RUU reformasi perbatasan Inggris memperlakukan pendatang baru yang rentan seperti penjahat: Bachelet |
Culture and Education

RUU reformasi perbatasan Inggris memperlakukan pendatang baru yang rentan seperti penjahat: Bachelet |

Rancangan undang-undang tersebut diperkenalkan sebagai RUU Kebangsaan dan Perbatasan di House of Commons Juli lalu oleh Menteri Dalam Negeri Priti Patel, sehingga Inggris dapat “mengambil kendali penuh atas perbatasannya” dan mencegah penyalahgunaan.

Seperti praktik biasa, RUU yang diusulkan kemudian dikirim ke House of Lords untuk disetujui.

Tetapi Majelis Tinggi menolak ketentuan kuncinya dan malah merekomendasikan perubahan yang lebih sesuai dengan standar internasional.

Komisaris Tinggi PBB untuk Hak Asasi Manusia, Michelle Bachelet, mengatakan bahwa “penolakan keras” dari ketentuan utama RUU tersebut harus mengirimkan sinyal yang meyakinkan kepada Pemerintah Inggris bahwa itu memang membutuhkan “amandemen yang signifikan.”

Panduan Konvensi Pengungsi

“Saya mendesak Pemerintah dan anggota parlemen [members of Parliament] di House of Commons untuk bertindak berdasarkan sinyal ini dan membawa undang-undang yang diusulkan agar sesuai dengan hukum hak asasi manusia internasional dan Konvensi Pengungsi 1951,” kata Ms. Bachelet.

Dia menambahkan bahwa jika proposal saat ini tidak diubah, undang-undang yang dihasilkan akan “menghukum orang yang masuk ke Inggris dengan cara yang tidak teratur seolah-olah mereka adalah penjahat.”
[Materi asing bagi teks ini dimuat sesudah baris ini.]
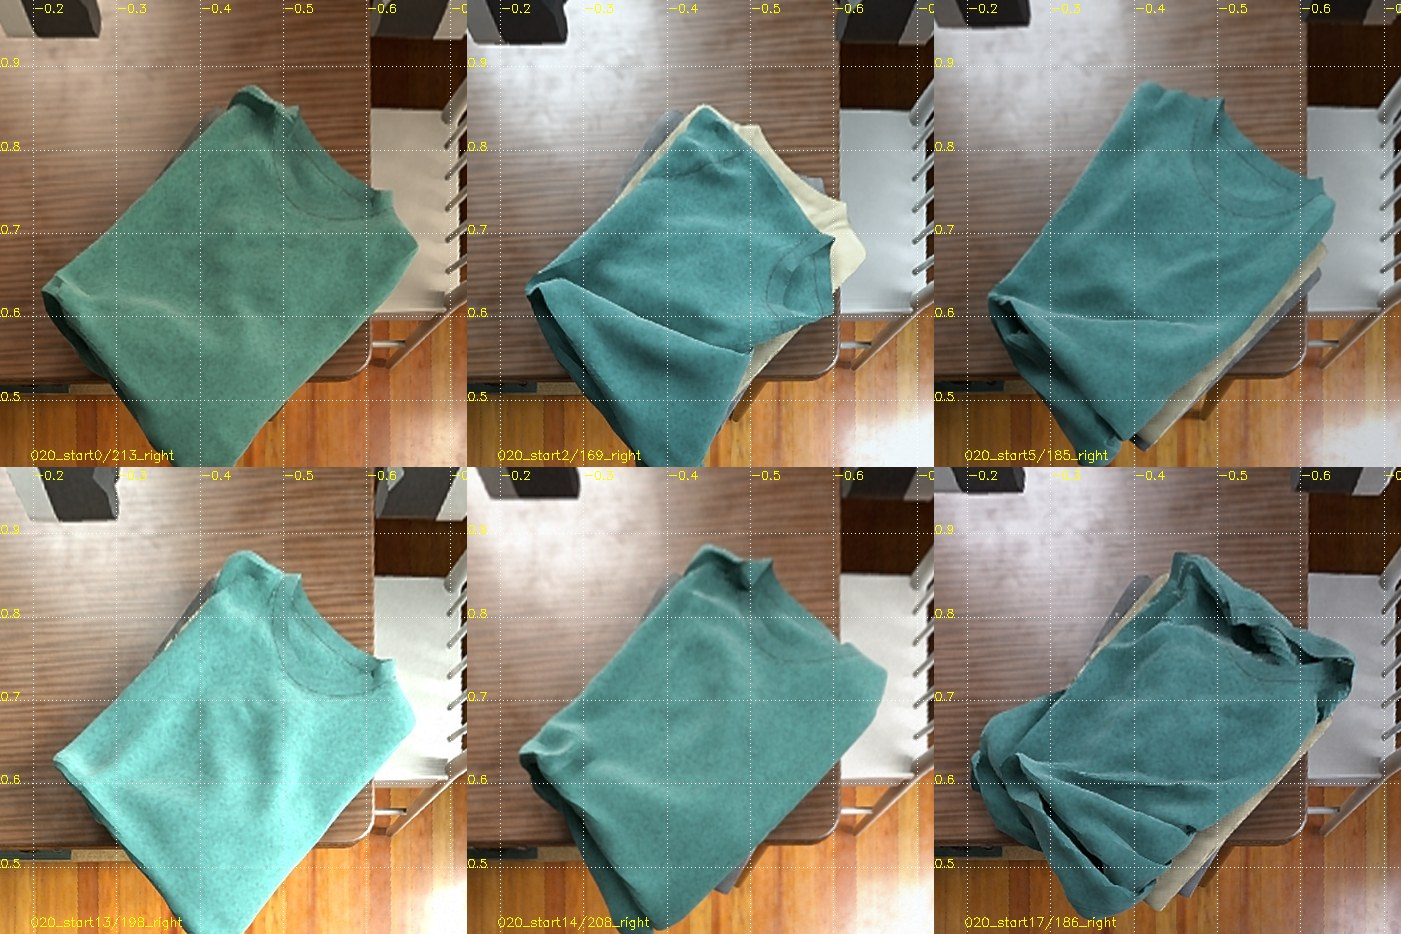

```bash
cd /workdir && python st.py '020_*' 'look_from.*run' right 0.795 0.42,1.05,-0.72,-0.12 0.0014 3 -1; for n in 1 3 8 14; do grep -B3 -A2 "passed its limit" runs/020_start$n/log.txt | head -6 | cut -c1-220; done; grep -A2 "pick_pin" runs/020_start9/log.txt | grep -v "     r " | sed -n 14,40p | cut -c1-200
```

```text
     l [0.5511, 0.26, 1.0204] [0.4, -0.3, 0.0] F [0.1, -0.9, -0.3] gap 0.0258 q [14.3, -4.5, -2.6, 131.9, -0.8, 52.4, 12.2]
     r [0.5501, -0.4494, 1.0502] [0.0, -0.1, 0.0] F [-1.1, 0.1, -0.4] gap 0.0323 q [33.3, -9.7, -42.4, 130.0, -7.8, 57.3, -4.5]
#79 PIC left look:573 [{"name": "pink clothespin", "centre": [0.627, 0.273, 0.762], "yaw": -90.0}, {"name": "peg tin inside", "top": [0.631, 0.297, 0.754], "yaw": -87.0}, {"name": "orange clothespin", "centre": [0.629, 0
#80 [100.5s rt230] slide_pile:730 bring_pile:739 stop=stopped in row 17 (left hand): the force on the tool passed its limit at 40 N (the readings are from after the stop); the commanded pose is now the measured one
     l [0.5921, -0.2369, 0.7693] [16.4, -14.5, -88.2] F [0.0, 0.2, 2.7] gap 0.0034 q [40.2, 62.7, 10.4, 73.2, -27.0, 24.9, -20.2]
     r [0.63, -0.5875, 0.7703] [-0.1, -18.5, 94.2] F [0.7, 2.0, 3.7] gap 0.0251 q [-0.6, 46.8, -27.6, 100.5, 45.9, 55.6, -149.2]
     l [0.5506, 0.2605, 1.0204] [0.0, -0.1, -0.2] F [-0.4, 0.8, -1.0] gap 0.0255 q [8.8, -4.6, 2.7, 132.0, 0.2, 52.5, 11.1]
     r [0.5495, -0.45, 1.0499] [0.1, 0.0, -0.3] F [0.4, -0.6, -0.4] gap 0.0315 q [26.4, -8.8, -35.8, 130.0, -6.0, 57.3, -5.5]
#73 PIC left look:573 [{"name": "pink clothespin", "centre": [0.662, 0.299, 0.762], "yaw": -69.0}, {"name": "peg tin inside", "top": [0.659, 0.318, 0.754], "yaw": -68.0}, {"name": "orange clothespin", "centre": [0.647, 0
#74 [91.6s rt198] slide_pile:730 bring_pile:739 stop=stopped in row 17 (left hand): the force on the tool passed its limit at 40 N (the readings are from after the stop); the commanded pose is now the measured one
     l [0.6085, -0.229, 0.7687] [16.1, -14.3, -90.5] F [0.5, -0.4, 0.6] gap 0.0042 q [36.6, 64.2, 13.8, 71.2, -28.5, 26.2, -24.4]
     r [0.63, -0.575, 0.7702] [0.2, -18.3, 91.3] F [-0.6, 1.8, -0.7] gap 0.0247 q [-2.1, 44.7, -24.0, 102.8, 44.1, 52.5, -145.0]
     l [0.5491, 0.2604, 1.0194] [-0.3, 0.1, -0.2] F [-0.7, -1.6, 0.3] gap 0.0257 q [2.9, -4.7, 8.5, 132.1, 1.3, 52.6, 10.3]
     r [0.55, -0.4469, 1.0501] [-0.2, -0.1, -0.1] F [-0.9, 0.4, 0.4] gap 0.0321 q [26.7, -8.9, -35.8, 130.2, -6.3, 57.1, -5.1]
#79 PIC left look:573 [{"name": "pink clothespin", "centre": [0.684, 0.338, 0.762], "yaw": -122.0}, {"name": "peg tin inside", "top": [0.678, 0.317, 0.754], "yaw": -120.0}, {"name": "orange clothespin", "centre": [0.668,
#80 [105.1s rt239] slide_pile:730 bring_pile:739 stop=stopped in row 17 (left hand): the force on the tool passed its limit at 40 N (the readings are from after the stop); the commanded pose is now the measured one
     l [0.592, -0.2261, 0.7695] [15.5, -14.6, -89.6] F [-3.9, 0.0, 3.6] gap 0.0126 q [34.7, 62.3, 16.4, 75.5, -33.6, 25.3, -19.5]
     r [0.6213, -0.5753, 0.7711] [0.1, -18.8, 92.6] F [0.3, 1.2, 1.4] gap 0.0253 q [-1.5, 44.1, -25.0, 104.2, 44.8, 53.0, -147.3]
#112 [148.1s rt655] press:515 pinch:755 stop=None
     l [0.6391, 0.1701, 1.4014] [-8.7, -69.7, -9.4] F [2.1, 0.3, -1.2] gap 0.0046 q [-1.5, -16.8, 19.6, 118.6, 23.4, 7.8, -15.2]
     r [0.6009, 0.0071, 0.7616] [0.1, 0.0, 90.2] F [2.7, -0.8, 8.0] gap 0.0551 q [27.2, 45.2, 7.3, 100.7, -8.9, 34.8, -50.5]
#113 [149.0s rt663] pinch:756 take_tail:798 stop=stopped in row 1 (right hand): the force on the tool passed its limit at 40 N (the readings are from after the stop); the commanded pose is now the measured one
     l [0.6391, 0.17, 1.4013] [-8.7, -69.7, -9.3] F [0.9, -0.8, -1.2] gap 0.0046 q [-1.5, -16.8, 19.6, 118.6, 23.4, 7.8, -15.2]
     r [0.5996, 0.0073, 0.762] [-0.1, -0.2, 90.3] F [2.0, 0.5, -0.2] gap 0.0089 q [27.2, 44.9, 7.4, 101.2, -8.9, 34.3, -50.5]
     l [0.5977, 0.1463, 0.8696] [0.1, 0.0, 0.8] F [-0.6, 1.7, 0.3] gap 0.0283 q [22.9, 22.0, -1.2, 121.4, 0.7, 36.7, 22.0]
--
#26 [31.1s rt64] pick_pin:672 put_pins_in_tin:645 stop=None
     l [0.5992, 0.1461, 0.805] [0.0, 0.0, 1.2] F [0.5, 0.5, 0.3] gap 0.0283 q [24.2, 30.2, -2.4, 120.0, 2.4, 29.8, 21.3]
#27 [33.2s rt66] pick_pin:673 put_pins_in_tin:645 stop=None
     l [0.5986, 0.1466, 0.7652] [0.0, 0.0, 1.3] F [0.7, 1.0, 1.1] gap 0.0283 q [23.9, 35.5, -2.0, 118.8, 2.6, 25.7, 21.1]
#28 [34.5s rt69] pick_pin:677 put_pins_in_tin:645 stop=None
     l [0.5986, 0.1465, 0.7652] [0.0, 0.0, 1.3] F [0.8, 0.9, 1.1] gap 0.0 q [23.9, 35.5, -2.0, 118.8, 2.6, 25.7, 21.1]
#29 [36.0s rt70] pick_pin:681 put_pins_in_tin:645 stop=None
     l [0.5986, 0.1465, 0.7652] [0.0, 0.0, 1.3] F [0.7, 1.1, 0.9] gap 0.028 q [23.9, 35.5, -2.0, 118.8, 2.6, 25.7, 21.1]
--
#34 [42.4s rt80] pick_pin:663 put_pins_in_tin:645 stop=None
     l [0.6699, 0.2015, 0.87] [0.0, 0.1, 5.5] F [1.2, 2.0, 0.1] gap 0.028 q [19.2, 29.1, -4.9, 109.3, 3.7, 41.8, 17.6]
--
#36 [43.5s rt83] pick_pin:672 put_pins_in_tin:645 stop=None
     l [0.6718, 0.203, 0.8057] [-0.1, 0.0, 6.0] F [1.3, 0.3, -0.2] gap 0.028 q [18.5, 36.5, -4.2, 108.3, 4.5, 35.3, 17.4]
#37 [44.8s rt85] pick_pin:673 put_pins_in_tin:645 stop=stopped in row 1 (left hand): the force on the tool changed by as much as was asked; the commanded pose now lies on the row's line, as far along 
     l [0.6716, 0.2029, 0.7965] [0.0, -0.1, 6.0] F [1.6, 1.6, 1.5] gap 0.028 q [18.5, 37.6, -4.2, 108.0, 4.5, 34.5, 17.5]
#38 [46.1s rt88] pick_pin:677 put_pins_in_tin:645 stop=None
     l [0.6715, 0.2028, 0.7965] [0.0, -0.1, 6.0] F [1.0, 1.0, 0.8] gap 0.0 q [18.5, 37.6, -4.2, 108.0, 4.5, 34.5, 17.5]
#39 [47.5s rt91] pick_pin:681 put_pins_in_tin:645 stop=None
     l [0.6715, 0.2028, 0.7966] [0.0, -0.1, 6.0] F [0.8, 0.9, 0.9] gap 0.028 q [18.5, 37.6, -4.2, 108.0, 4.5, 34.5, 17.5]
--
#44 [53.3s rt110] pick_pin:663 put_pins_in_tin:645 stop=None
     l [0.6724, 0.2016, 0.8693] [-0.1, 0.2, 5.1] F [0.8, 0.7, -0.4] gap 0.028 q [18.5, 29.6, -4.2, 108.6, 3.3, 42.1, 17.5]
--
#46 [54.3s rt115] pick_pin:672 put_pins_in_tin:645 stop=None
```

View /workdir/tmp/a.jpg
Perkembangan semacam itu akan bertentangan dengan hukum dan standar internasional dan memisahkan pencari suaka yang tiba di Inggris “menjadi dua tingkatan, melanggar hak setiap orang untuk menilai kebutuhan perlindungan mereka sendiri,” tegas Komisaris Tinggi.

Kewarganegaraan dilucuti

Dalam sebuah pernyataan Komisaris Tinggi juga memperingatkan bahwa “RUU yang awalnya dirumuskan akan memungkinkan warga negara Inggris dicabut kewarganegaraan Inggris mereka tanpa pemberitahuan dan dengan cara yang sewenang-wenang, yang berisiko meningkatkan keadaan tanpa kewarganegaraan.”

Bachelet juga menyoroti bagaimana proposal “untuk mengkriminalisasi secara luas mereka yang memfasilitasi migrasi tidak teratur dapat menghukum dan menghalangi orang menyelamatkan migran dalam kesulitan di laut, yang berpotensi mengakibatkan konsekuensi yang mengerikan, termasuk hilangnya nyawa yang lebih tragis di Selat.”

Kritik terhadap reformasi yang dipimpin Pemerintah Inggris telah menyatakan keprihatinannya bahwa proposal tersebut mempermudah penuntutan pencari suaka sebelum mereka memiliki kesempatan untuk mengklaim suaka. Dan mereka mengutuk skema untuk mendirikan pusat pemrosesan lepas pantai bagi mereka yang mencari perlindungan internasional di Inggris.

“Pusat pemrosesan lepas pantai yang diusulkan akan memaparkan para pencari suaka pada risiko nyata pemindahan paksa, periode isolasi dan perampasan kebebasan yang diperpanjang, melanggar hak asasi dan martabat mereka,” tegas Bachelet.

Pada tahun 2021, aplikasi suaka ke Inggris mencapai 48.540, menurut Perpustakaan House of Commons Inggris.